Her smile never faltered. From the moment she arrived at Belfast Magistrates Court yesterday morning Ruth Patterson showed no sign of nerves.
Wearing a fitted bright pink jacket, black top and Union flag heart-shaped brooch pinned to her lapel, the former DUP Belfast Deputy Lord Mayor looked ready for her moment in the dock.
Flanked by senior DUP colleagues and supporters, a confident Mrs Patterson walked into the court building.
Since her arrest over the posting of offensive Facebook comments hit the headlines, the South Belfast politician, known for her direct and at times feisty political sparring, had remained silent.
Her first appearance in court sparked huge media interest.
But while Patterson, a former member of the UDR appeared unrattled by her impending court appearance, others among her supporters were not so happy.
Trying to get the first images of her walking into court, minor skirmishes broke out when photographers were jostled by supporters – some with their faces masked – who tried to block the shots with umbrellas.
Inside, both the media benches and public gallery were full.
At a quick glance, we could have been sitting in Stormont or in the chamber at Belfast City Council – not courtroom 10 at Belfast Magistrates Court.
Among the faces looking on from the public gallery were former Finance Minister Sammy Wilson, Health Minister Edwin Poots, junior minister Jonathan Bell, former Belfast Lord Mayor Gavin Robinson and current Deputy Lord Mayor Christopher Stalford.

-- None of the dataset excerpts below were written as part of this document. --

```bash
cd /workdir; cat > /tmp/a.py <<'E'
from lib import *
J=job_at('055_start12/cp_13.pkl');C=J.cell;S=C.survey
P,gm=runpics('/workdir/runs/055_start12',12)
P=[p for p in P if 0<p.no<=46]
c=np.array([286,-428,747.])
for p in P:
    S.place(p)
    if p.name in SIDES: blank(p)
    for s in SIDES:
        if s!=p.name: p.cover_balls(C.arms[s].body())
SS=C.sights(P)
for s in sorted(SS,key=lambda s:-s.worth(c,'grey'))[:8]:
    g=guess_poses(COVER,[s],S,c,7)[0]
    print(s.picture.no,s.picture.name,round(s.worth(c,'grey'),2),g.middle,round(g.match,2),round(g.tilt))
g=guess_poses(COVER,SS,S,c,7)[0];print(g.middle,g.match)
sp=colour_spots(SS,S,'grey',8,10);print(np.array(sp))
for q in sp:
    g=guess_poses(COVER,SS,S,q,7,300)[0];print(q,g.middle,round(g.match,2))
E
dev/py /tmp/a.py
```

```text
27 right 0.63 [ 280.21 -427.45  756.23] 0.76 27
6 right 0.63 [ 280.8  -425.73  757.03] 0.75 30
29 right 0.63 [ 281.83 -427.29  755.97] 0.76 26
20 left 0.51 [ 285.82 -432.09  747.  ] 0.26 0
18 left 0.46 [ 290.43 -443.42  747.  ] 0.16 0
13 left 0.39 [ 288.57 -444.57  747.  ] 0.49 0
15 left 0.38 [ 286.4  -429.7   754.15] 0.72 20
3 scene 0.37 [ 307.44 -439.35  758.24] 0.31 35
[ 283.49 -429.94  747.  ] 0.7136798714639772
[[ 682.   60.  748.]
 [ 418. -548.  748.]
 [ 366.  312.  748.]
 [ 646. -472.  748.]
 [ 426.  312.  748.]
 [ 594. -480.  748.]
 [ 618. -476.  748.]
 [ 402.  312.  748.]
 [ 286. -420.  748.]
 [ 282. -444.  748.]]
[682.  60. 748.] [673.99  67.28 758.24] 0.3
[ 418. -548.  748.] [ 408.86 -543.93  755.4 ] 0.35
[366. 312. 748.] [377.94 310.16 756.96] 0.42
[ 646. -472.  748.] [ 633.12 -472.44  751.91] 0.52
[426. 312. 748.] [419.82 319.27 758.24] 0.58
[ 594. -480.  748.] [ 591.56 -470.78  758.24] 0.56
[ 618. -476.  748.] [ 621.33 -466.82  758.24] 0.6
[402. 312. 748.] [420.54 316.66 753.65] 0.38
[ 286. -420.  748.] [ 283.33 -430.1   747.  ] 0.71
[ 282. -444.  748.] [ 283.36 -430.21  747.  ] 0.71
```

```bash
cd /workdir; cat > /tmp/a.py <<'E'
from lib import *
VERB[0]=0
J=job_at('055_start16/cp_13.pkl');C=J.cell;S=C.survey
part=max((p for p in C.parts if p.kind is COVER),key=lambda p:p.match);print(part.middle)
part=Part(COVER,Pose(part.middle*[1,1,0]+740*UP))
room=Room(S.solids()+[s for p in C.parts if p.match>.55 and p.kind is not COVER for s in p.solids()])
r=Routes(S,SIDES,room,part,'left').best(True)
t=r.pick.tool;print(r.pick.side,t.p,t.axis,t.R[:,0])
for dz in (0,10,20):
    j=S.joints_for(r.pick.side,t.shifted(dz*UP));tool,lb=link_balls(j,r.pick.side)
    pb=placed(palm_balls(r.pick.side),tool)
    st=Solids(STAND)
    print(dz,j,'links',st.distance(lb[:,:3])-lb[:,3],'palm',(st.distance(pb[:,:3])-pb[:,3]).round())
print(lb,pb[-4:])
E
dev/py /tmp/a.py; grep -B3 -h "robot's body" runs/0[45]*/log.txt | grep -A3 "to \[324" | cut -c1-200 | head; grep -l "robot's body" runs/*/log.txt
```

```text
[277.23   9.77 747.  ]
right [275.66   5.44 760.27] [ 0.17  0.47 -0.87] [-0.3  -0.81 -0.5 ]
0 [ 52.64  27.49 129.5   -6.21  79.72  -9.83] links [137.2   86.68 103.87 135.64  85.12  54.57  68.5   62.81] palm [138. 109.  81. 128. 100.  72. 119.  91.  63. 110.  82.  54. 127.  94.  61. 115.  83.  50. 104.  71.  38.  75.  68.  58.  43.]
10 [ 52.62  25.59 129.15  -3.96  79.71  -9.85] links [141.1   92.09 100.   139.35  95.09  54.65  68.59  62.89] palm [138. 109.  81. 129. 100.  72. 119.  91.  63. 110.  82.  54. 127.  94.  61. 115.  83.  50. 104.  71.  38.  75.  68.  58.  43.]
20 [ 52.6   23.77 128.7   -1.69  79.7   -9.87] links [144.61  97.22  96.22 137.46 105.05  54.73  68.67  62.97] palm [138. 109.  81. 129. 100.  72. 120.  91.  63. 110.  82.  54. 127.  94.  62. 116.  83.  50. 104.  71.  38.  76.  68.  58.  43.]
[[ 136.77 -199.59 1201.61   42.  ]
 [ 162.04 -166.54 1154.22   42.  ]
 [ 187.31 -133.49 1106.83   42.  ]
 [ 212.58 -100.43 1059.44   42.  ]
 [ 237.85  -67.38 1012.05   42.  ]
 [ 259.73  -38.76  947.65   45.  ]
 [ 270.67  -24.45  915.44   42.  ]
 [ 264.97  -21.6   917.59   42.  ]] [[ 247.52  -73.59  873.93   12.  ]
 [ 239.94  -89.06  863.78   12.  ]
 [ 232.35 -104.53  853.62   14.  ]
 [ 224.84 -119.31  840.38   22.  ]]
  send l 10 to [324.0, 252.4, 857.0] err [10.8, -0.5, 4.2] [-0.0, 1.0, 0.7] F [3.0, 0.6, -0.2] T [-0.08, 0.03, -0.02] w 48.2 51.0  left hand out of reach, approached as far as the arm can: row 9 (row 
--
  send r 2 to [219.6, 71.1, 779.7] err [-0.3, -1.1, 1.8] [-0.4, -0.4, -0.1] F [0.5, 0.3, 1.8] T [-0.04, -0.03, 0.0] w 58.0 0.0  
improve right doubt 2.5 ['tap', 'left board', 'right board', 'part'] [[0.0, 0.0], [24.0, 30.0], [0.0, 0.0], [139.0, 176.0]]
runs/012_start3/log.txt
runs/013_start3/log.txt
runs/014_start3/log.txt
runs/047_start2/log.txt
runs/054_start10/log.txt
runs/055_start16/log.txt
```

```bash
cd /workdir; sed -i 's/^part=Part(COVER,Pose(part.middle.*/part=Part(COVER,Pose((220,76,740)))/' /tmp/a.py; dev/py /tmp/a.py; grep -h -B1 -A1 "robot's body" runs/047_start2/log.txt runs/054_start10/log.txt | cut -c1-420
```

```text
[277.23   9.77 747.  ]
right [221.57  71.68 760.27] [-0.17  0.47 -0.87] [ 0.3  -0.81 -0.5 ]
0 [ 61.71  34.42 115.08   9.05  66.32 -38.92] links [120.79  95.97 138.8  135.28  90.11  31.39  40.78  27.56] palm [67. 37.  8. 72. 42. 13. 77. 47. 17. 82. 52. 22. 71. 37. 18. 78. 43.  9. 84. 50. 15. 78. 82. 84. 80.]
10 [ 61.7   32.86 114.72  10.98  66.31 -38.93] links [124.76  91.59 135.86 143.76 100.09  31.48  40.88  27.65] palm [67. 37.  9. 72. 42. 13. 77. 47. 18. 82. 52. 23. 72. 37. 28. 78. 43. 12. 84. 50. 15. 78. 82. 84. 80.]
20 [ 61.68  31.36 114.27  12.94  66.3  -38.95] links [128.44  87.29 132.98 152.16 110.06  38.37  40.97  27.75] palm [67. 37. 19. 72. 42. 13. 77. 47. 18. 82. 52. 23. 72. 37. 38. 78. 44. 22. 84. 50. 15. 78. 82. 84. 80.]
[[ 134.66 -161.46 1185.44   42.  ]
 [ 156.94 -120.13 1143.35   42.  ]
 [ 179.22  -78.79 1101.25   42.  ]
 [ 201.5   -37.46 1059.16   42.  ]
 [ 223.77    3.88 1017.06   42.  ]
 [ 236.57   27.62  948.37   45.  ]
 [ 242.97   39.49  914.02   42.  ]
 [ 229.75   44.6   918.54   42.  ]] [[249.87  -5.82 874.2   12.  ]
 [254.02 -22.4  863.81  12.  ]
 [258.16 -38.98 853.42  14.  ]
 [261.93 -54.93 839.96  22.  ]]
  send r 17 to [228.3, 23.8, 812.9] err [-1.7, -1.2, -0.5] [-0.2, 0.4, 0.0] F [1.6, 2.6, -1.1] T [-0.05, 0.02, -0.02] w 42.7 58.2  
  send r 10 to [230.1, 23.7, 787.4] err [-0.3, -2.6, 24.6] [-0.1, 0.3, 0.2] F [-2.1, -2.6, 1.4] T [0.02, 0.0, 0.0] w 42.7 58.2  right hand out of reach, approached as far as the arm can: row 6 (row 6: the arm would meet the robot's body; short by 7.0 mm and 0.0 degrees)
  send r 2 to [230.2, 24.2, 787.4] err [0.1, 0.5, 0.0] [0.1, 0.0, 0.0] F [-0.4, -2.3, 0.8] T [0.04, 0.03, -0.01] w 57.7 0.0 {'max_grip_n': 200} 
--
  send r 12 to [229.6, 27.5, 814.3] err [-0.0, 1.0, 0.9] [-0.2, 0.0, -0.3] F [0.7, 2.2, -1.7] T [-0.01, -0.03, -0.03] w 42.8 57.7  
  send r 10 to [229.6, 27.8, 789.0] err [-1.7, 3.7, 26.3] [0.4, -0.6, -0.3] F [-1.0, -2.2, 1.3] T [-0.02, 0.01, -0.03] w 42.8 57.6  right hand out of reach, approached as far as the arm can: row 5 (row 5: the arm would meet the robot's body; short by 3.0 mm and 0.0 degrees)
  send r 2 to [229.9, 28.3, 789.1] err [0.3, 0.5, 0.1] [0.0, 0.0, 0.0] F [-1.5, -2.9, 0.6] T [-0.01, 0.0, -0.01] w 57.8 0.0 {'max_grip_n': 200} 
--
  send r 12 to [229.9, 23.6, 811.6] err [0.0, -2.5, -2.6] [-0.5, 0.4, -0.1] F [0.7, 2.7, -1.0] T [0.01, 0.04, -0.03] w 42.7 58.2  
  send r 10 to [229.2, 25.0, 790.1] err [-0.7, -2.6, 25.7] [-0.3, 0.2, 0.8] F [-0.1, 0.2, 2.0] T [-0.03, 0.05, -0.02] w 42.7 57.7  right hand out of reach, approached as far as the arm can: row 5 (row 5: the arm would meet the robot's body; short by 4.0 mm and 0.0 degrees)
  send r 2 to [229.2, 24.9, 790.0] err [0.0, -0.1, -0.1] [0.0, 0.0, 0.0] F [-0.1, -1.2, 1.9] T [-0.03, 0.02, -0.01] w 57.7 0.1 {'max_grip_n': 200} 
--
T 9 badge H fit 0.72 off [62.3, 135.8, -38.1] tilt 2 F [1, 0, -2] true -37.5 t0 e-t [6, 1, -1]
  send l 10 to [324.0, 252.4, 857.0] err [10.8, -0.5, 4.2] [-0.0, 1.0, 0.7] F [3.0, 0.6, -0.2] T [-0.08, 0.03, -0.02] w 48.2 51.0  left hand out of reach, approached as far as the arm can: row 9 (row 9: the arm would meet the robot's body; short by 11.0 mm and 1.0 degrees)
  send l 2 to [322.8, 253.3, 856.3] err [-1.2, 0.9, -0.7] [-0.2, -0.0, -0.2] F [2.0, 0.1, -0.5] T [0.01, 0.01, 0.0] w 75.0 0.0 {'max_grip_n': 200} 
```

Also present were prominent flag protesters Willie Frazer and Jim Dowson.
Out of a list of 66 listed cases to be heard, they were all there for case number 56 – Ruth Patterson.
The politicians sat alongside those awaiting their turn in the dock, or their families.
The words "all rise" echoed around the courtroom just after 10.30am marking the beginning of the legal session.
It was business as usual with case after case being heard in the busy court – an assault, a driving offence, drug offences, breach of bail conditions.
But anticipation was building for the councillor's appearance.
Finally, just before midday, her solicitor Denis Moloney raised case 56 with the judge.
After a short delay, the accused DUP councillor finally walked into the courtroom and made her way to the dock.
Nodding at the security guard, the smile was still there.
Mr Moloney said even though Mrs Patterson had said sorry over the issue at hand, it did not affect his client's ability to contest the charges.
"The matter gained notoriety because of the humble and contrite apology," he said. A PSNI detective said he believed he could connect the defendant to the charges.
Mr Moloney said there were a number of issues he had been asked to raise about the nature of Mrs Patterson's arrest, but did not want to question the detective in the witness box because he was not the investigating officer.
He pressed that he wanted the case dealt with quickly.
Judge Fiona Bagnall said: "I would prefer to take it for eight weeks and have a decision, rather than bring it back after six and not have a decision."
She adjourned the case until October 17.
As her time in the dock came to an end a round of applause erupted from the public gallery.
Outside, when asked why he was there, Mr Dowson said: "I have absolutely no time for the DUP, they led us up the hill and down again so many times.
"But this has brought people together because this is a witch-hunt against the Protestant and unionist community," he said. Mr Wilson said the DUP was determined to show support for its councillor.
"I've known Ruth since she entered Belfast City Council, canvassed for her in Balmoral; she has been a very good representative in Balmoral."
Walking outside, she was once again escorted by DUP politicians. Stopping amid a minor media frenzy for photographs, her first appearance in court was over, and she let her smile, supporters and solicitor do the talking for her.